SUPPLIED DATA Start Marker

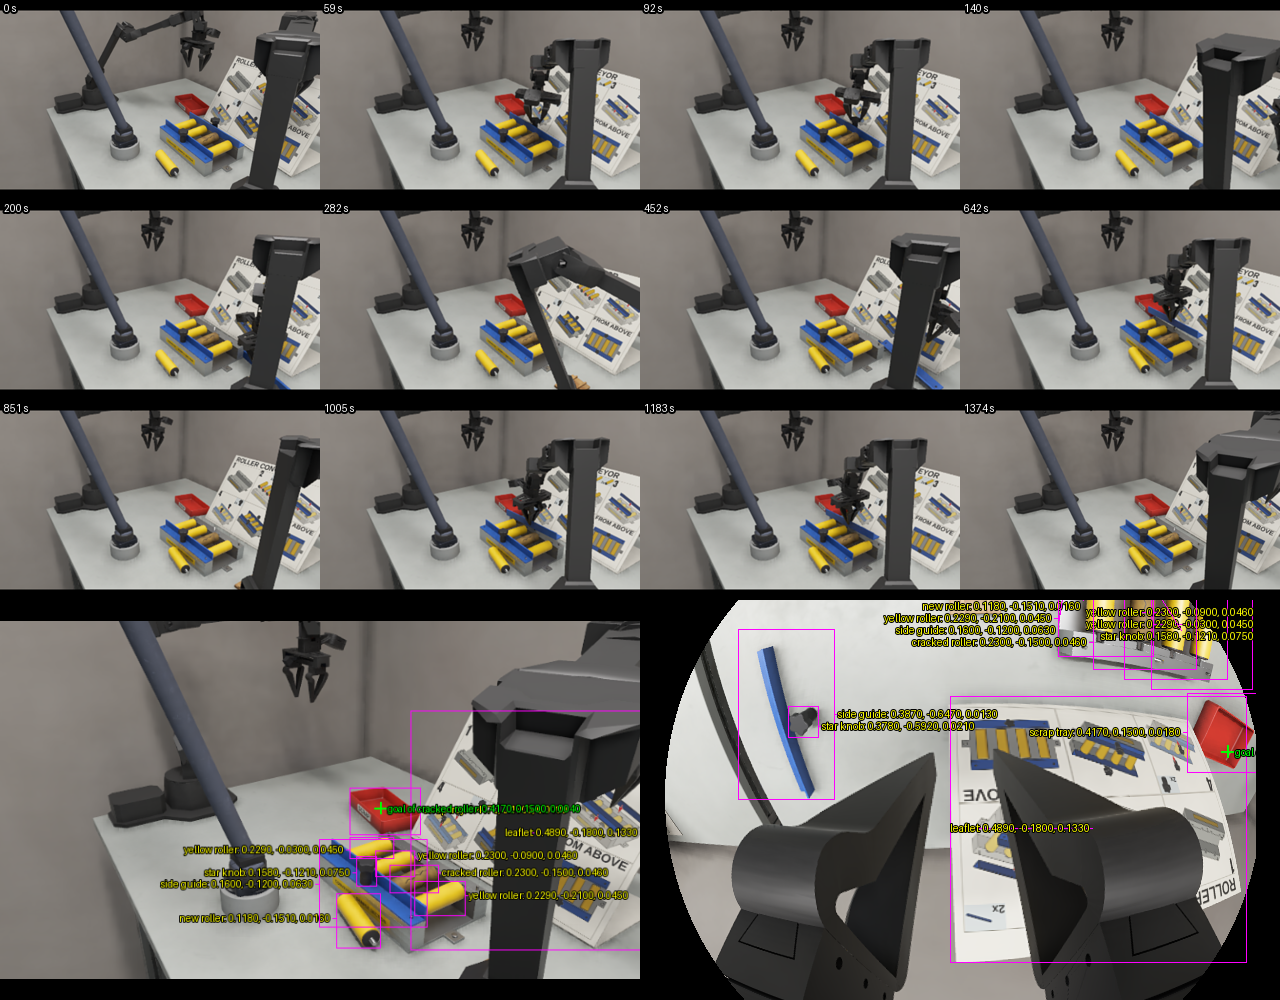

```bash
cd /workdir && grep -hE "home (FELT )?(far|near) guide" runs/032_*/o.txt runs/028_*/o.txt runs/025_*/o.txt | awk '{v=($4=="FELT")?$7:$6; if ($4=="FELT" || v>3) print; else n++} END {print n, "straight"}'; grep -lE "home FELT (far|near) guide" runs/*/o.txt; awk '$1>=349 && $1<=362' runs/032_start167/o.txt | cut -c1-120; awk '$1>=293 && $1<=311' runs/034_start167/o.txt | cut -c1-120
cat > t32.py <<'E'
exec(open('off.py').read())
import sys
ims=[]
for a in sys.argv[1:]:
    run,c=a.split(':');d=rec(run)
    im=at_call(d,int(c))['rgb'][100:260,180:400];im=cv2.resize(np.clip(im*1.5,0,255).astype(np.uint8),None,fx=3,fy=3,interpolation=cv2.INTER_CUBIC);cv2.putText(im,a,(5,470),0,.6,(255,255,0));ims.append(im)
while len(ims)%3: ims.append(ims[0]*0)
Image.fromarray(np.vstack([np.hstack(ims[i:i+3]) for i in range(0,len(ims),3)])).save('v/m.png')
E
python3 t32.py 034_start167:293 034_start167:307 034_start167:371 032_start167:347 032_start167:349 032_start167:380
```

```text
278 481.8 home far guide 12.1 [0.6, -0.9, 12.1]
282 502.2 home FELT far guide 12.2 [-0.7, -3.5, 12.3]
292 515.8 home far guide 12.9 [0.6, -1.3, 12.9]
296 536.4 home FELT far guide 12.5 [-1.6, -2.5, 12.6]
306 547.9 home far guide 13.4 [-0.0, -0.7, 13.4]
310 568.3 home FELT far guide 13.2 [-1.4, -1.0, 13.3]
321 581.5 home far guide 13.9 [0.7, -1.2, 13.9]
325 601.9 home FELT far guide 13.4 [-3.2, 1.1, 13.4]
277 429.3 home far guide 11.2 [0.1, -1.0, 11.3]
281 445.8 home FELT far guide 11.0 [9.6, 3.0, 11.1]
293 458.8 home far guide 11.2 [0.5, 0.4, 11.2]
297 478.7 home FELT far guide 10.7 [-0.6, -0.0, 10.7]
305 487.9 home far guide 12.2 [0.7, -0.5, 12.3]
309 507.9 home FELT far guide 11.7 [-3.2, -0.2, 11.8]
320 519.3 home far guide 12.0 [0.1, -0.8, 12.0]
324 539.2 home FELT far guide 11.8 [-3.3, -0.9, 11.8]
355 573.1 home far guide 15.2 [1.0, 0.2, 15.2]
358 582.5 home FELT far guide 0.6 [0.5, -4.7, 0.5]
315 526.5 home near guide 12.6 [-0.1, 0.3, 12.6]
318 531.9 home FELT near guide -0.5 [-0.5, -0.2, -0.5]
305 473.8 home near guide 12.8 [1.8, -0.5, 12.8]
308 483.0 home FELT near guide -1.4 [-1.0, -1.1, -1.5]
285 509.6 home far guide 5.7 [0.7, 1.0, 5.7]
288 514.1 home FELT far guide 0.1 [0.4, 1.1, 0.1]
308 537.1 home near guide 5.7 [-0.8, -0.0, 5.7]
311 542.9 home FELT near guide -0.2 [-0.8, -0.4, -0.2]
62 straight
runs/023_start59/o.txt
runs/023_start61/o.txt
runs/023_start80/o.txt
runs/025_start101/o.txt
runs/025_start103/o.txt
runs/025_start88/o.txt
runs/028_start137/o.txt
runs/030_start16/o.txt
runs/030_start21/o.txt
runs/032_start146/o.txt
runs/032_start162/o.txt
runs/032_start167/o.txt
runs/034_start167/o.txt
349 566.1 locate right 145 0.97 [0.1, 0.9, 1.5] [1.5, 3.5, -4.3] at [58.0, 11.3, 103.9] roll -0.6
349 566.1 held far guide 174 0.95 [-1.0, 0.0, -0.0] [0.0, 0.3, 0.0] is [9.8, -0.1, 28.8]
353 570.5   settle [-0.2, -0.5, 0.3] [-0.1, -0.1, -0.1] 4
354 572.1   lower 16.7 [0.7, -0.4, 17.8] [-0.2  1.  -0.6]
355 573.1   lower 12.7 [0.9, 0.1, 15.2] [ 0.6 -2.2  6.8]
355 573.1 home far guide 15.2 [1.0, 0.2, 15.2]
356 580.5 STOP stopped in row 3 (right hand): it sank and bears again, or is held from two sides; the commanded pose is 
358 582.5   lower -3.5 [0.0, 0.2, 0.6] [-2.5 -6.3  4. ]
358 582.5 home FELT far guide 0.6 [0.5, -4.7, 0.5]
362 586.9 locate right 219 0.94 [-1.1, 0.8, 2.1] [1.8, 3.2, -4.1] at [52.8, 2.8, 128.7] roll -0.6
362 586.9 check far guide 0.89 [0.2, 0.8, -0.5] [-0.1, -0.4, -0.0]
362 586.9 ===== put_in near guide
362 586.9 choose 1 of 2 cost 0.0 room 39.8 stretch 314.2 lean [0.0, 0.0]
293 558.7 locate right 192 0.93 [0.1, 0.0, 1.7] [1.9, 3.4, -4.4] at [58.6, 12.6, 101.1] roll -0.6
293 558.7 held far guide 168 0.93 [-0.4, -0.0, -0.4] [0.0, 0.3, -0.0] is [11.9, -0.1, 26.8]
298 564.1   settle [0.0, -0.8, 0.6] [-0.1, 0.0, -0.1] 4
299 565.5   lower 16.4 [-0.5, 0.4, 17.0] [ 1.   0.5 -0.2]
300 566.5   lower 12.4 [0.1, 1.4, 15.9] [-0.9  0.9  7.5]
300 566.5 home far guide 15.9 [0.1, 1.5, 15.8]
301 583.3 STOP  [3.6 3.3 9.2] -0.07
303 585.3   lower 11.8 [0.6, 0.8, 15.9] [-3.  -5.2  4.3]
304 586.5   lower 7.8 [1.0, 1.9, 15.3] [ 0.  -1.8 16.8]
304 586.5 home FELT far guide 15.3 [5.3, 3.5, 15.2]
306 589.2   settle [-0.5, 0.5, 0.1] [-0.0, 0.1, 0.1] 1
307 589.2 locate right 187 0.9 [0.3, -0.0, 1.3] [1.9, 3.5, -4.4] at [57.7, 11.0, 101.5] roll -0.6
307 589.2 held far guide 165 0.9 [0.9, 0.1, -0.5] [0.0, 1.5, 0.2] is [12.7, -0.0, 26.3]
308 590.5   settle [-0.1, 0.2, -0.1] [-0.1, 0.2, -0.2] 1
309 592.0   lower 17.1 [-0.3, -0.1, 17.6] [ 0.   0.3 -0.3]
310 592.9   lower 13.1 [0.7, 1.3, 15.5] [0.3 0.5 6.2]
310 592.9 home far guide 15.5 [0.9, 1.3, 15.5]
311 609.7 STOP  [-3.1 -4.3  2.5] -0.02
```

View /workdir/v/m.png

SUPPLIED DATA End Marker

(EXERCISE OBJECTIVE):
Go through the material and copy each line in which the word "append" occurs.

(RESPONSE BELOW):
    im=at_call(d,int(c))['rgb'][100:260,180:400];im=cv2.resize(np.clip(im*1.5,0,255).astype(np.uint8),None,fx=3,fy=3,interpolation=cv2.INTER_CUBIC);cv2.putText(im,a,(5,470),0,.6,(255,255,0));ims.append(im)
while len(ims)%3: ims.append(ims[0]*0)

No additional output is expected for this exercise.